Free Association Books
- Founded: 1980s
- Founder: Bob Young and colleagues
- Country of origin: United Kingdom
- Headquarters location: London
- Distribution: NBN International (Europe) International Specialized Book Services (North America)
- Publication types: books
- Official website: www.freeassociationpublishing.com

= Free Association Books =

British publishing house

Free Association Books is a project started in London in the 1980s. Bob Young and colleagues began a search using psychoanalysis to understand the problems of liberation. Other people became involved in the movement such as Andrew Samuels and Bob Hinshelwood and it grew quickly into a publishing house which produced books written by young psychoanalysts.

Its house journal was Free Associations, which commenced publication in 1984, initially as "Radical Science 15". Its annual conference, "Psychoanalysis and the Public Sphere" ran in conjunction with the University of East London.
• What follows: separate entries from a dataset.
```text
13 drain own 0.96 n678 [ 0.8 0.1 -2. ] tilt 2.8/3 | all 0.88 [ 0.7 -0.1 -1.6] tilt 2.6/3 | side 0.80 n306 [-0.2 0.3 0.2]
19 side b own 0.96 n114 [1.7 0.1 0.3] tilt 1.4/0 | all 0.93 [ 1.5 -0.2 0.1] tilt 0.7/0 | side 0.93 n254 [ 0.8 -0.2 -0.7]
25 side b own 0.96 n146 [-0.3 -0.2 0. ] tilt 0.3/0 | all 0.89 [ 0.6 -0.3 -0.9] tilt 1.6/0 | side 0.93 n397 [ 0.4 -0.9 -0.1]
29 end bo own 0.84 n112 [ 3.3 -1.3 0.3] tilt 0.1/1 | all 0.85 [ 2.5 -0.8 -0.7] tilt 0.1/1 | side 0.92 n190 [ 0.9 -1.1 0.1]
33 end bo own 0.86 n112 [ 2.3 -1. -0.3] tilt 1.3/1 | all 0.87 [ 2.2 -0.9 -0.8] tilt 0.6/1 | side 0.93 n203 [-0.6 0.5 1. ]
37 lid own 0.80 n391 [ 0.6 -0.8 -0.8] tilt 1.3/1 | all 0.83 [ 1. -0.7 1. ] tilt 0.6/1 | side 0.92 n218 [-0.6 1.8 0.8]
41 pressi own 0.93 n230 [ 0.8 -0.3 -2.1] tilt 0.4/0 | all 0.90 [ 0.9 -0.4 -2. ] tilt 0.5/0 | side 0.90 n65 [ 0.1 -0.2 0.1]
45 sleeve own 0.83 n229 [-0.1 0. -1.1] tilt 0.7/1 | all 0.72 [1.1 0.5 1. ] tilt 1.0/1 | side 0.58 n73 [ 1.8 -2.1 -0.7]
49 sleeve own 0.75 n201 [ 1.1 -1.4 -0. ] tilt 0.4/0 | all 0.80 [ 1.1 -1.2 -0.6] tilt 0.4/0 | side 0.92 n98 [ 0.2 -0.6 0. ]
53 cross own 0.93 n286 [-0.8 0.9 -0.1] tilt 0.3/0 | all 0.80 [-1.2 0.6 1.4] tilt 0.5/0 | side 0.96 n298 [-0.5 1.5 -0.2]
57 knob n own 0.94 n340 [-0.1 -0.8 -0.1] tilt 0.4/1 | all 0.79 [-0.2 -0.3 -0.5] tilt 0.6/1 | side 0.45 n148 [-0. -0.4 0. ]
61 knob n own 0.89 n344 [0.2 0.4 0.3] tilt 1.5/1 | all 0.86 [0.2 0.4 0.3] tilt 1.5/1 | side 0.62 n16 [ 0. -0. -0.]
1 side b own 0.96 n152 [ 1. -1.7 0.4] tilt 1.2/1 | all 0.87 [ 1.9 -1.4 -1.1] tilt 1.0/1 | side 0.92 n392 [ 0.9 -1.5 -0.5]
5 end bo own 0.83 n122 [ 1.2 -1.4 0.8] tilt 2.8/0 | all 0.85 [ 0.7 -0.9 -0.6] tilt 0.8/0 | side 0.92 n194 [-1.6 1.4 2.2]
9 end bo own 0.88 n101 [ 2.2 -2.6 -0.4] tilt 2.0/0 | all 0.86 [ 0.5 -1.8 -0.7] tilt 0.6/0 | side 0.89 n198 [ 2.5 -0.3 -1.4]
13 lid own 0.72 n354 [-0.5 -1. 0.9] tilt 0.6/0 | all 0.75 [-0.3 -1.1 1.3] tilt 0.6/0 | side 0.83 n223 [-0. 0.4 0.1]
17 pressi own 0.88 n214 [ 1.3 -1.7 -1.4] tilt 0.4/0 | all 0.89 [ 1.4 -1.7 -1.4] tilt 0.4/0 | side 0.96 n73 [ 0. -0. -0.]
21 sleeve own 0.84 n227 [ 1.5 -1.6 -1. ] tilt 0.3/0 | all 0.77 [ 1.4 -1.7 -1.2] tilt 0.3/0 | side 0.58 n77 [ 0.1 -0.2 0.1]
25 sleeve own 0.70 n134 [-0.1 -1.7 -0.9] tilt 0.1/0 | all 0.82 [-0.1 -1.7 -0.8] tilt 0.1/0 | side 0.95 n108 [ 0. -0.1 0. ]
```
Authors who have published with them include Mary Barnes, Martin Bernal, Christopher Bollas, Janine Chasseguet-Smirgel (for English translations), Michael Fordham, André Green, Donna Haraway, Oliver James, Ludmilla Jordanova, Joel Kovel, Michel Odent, Paul Roazen, Adam Jukes and Eugene Victor Wolfenstein

Free Association Books is now owned by Free Publishing Ltd and continues to publish a wide range of texts.